Seolah untuk menarik perhatian para murid, Chu Il-hwan berhenti sejenak sebelum melanjutkan dengan senyum nakalnya yang khas.
“Tim mana pun yang berhasil mengambil lonceng ini dariku akan menerima skor tertinggi, terlepas dari waktu.”
Itu adalah senyuman yang tampaknya menantang mereka untuk mencoba jika mereka bisa.
“Baiklah, penjelasan sudah selesai, jadi mulai bergerak sekarang!”
Begitu perintah Instruktur Chu Il-hwan disampaikan, semua tim menyebar dan mulai berlari ke arah yang berbeda.

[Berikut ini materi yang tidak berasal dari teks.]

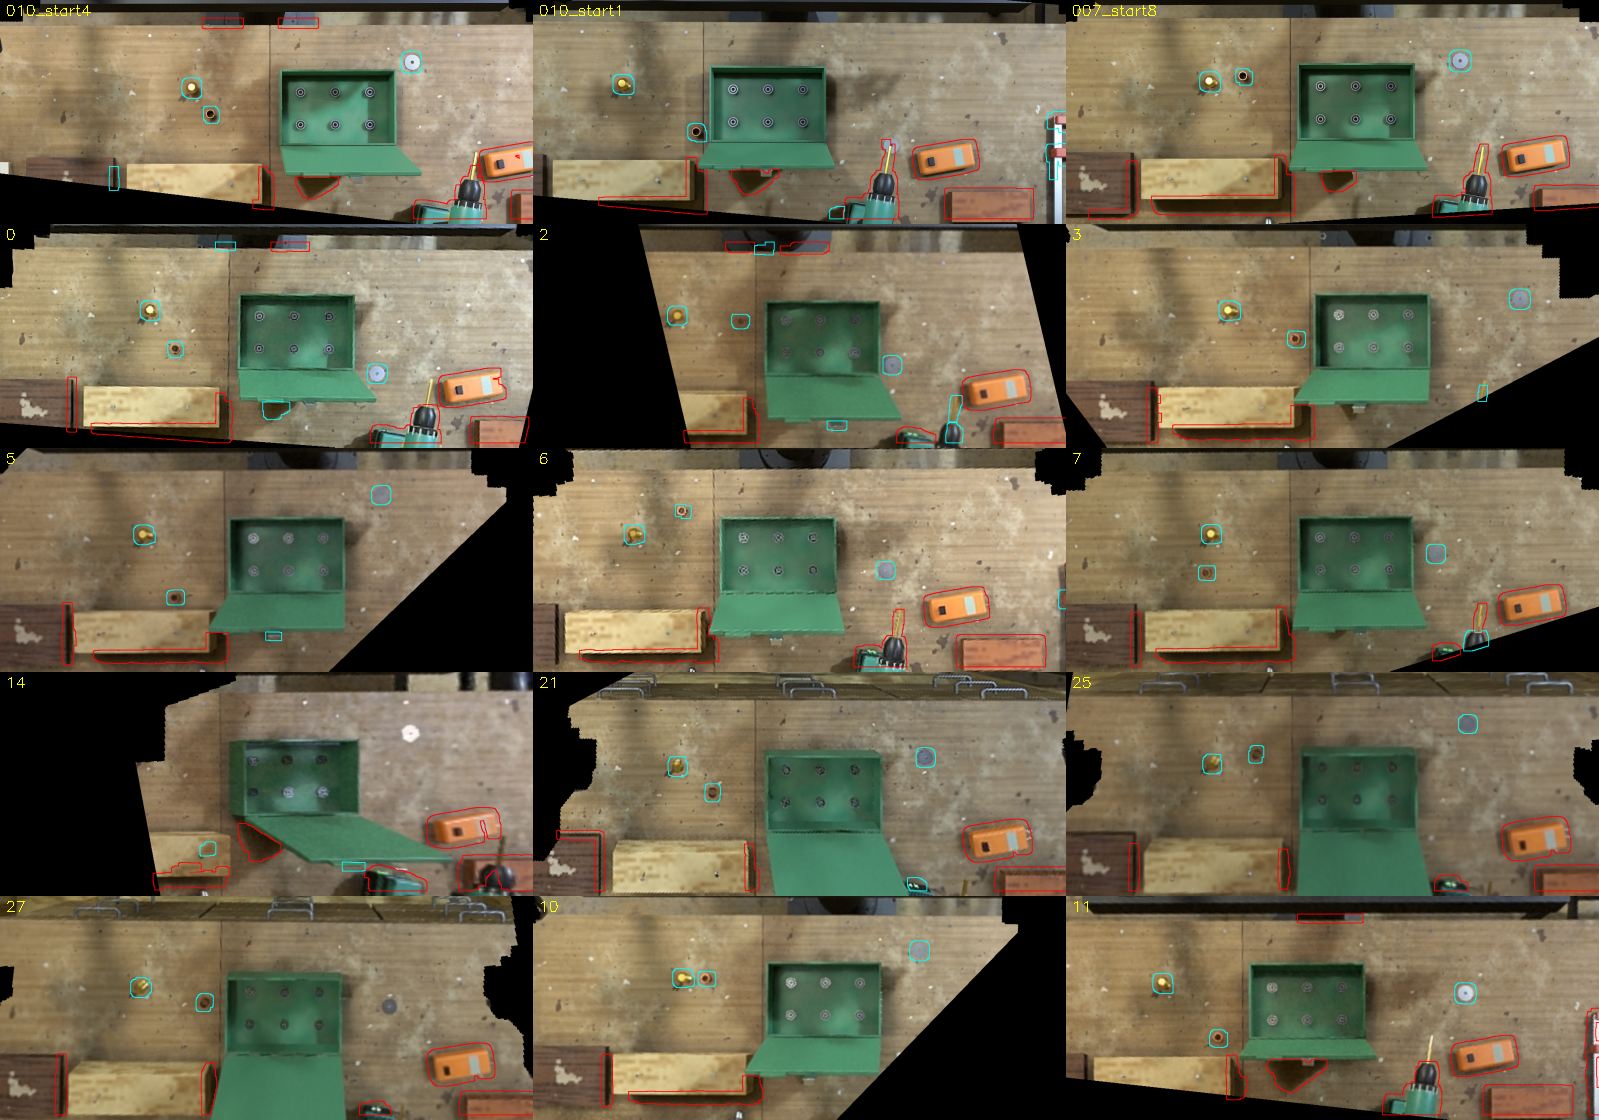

Mengikuti mereka, para instruktur dan asisten yang menunggu juga menerapkan teknik siluman mereka dan mengejar tim yang ditugaskan kepada mereka.
Di antara mereka adalah Hall Master Yeom Ga-hwi.
‘Ujian yang mendekati pertempuran nyata. Ketika beberapa orang dicampur dalam situasi seperti itu, sifat asli mereka cenderung muncul.’
Tim yang ia ikuti adalah tidak lain adalah tim keempat, yang merupakan tim tempat Il-mok berada.